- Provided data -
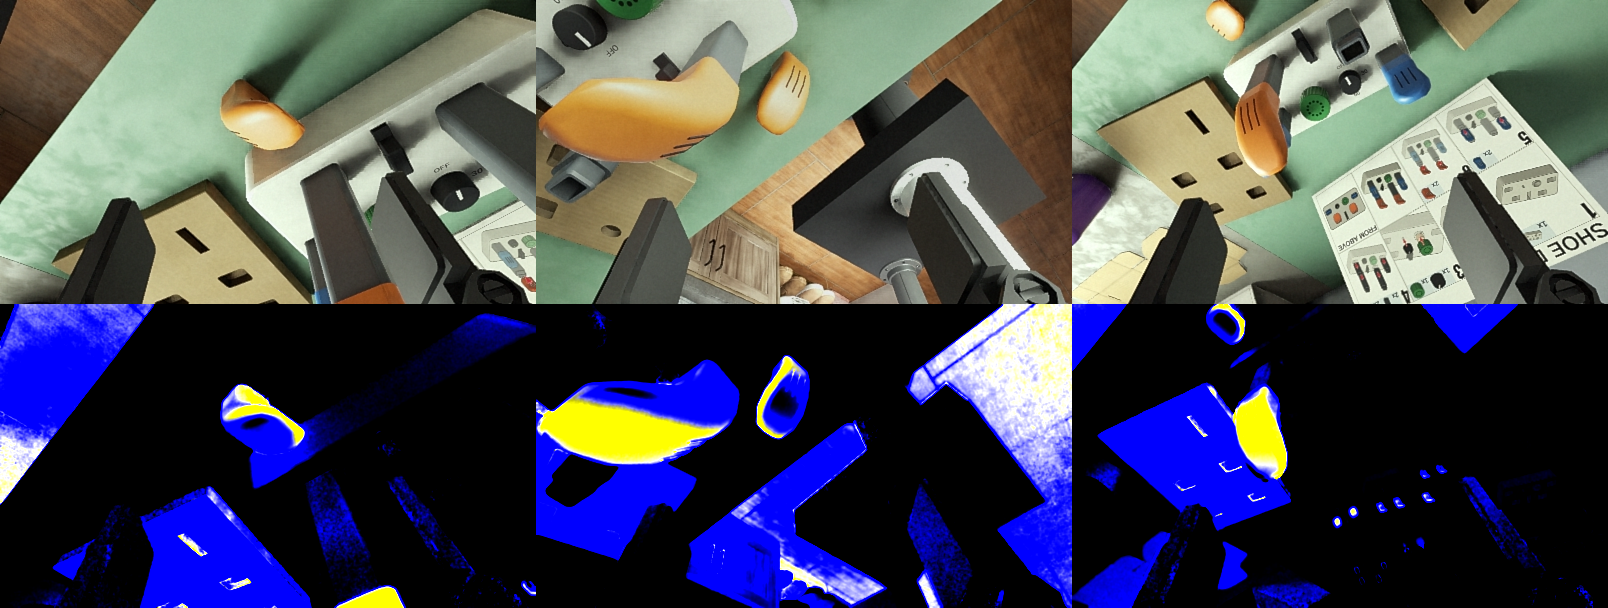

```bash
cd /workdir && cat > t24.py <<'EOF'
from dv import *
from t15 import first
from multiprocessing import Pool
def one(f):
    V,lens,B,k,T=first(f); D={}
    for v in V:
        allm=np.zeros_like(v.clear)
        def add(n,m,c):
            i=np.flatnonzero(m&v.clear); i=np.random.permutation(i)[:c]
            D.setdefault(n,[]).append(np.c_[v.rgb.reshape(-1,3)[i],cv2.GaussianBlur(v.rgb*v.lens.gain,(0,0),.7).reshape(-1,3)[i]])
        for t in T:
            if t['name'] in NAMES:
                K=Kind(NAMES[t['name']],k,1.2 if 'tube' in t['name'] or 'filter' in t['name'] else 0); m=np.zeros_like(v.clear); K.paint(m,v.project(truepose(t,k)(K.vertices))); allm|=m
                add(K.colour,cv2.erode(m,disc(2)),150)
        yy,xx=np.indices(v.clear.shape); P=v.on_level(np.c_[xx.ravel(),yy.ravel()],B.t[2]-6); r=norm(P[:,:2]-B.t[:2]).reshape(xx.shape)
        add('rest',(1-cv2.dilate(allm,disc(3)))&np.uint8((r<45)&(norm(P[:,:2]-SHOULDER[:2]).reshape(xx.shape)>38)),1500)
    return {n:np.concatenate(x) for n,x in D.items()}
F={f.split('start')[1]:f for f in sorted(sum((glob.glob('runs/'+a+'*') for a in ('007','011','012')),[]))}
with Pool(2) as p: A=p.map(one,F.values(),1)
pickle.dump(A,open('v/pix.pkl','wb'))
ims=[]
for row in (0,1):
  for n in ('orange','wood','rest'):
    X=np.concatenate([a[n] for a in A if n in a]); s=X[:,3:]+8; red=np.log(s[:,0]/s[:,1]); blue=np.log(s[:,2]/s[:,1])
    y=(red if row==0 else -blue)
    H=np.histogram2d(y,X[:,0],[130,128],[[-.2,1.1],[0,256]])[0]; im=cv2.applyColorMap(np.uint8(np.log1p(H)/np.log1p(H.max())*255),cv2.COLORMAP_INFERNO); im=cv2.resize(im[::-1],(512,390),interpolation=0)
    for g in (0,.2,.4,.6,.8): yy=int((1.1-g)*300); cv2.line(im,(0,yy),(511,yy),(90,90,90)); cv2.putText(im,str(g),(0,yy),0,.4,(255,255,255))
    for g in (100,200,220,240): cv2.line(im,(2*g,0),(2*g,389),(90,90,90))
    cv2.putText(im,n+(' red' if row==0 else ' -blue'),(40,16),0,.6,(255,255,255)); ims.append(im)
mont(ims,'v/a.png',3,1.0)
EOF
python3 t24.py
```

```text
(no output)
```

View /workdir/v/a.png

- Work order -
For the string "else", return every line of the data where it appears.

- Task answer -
                K=Kind(NAMES[t['name']],k,1.2 if 'tube' in t['name'] or 'filter' in t['name'] else 0); m=np.zeros_like(v.clear); K.paint(m,v.project(truepose(t,k)(K.vertices))); allm|=m
    y=(red if row==0 else -blue)
    cv2.putText(im,n+(' red' if row==0 else ' -blue'),(40,16),0,.6,(255,255,255)); ims.append(im)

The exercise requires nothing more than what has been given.